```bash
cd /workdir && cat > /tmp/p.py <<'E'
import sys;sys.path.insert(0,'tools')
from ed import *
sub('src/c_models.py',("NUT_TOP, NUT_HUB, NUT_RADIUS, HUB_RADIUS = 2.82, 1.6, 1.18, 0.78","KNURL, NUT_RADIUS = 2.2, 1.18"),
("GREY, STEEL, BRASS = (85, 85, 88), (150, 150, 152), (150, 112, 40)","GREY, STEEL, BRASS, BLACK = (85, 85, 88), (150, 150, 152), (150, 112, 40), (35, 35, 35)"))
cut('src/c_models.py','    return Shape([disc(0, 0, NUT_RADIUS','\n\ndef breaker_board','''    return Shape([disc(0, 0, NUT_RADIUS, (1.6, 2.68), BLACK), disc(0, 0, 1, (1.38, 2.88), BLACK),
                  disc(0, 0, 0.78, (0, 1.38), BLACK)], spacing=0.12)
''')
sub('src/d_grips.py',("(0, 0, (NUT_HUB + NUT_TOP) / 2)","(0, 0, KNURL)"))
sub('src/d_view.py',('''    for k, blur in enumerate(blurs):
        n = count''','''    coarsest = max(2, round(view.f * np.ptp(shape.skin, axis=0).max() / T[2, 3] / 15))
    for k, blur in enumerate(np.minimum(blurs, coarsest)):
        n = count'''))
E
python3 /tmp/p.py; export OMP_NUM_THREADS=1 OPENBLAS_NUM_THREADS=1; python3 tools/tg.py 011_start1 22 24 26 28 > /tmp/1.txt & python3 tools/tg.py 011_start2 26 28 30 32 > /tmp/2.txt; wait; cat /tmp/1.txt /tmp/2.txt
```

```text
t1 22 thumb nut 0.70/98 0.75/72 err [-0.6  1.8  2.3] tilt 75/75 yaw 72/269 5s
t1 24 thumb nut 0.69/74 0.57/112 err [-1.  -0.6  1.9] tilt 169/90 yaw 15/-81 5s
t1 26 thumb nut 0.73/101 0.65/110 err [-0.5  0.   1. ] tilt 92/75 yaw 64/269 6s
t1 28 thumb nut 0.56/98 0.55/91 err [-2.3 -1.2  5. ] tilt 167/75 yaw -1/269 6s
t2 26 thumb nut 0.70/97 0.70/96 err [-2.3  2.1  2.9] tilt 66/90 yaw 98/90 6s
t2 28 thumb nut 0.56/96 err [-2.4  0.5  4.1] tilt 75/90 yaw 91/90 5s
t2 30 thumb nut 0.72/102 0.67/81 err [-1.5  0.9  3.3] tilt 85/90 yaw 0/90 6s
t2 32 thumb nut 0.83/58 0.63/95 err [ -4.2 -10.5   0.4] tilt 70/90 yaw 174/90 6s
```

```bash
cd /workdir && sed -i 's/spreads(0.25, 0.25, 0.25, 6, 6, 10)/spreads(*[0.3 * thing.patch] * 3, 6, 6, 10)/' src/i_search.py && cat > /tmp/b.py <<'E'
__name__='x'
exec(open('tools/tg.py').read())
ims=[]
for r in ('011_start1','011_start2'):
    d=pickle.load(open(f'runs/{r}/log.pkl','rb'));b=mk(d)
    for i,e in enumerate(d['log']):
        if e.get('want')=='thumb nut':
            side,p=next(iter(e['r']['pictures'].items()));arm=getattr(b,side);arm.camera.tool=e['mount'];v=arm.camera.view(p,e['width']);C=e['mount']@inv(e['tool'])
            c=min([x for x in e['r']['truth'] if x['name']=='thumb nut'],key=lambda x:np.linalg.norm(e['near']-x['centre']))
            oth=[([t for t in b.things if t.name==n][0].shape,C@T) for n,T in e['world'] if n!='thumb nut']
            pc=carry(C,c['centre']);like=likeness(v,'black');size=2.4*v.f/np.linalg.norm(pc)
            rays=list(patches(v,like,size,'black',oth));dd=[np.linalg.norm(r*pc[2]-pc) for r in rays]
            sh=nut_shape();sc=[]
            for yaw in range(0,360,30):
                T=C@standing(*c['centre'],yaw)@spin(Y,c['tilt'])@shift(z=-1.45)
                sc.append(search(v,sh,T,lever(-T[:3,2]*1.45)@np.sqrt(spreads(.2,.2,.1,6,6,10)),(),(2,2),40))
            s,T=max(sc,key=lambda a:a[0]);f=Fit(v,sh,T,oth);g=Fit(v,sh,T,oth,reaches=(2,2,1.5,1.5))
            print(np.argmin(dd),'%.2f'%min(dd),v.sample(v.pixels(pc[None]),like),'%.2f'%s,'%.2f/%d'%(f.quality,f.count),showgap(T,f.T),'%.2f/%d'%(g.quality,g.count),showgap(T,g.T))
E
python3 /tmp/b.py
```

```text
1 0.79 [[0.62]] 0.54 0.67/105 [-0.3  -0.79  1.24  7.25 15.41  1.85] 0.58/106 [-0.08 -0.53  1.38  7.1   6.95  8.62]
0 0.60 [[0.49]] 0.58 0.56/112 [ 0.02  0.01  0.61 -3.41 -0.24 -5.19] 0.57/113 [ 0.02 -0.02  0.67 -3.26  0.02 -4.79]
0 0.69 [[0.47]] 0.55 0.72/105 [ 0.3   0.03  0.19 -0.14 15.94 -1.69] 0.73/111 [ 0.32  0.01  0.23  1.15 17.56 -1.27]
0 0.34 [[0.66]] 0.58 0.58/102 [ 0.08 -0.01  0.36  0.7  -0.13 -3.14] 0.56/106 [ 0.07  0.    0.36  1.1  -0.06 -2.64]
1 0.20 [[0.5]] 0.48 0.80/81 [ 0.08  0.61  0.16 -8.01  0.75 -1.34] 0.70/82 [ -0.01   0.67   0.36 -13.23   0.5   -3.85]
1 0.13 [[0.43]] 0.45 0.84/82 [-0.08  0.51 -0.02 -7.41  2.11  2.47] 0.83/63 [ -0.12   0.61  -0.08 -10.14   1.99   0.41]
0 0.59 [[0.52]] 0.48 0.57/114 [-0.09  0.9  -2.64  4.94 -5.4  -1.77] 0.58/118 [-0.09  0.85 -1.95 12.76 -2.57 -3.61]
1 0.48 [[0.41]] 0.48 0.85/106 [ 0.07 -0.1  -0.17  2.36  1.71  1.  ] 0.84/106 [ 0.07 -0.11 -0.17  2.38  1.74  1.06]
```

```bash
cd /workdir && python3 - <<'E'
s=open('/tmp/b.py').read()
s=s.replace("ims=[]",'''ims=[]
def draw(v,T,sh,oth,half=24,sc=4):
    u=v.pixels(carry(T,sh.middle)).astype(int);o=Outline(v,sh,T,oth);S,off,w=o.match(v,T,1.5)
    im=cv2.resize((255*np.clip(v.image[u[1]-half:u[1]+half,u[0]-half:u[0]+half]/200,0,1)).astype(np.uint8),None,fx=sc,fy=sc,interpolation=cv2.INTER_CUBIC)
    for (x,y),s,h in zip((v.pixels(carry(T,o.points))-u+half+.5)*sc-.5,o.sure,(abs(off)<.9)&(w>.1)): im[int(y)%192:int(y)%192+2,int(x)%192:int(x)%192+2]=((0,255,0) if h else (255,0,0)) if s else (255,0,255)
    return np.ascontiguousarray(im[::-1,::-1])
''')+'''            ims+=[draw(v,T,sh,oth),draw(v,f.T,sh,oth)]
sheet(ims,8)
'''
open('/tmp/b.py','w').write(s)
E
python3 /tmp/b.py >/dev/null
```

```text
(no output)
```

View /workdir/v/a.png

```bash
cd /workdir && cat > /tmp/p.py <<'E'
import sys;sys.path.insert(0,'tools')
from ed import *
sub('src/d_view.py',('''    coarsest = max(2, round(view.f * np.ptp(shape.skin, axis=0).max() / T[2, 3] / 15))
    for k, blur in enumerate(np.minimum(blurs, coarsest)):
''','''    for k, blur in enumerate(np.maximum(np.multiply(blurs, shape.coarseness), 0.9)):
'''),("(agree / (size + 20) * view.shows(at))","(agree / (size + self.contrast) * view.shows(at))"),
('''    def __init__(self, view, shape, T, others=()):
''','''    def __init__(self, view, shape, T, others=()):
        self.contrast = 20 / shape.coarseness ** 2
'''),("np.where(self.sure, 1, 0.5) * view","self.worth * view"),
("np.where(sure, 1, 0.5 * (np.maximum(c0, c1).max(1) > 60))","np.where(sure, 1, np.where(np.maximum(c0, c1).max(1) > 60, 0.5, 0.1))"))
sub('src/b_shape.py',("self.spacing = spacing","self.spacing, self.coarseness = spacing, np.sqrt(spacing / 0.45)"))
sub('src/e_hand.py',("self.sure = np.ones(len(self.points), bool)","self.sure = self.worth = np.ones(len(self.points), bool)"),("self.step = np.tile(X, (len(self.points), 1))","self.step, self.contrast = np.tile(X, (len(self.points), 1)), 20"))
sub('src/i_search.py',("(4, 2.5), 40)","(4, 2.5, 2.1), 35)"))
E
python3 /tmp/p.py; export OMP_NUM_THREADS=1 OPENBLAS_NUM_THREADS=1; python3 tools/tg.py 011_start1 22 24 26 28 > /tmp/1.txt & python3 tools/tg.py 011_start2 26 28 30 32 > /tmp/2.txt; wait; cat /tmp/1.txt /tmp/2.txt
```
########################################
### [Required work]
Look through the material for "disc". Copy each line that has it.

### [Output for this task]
cut('src/c_models.py','    return Shape([disc(0, 0, NUT_RADIUS','\n\ndef breaker_board','''    return Shape([disc(0, 0, NUT_RADIUS, (1.6, 2.68), BLACK), disc(0, 0, 1, (1.38, 2.88), BLACK),
                  disc(0, 0, 0.78, (0, 1.38), BLACK)], spacing=0.12)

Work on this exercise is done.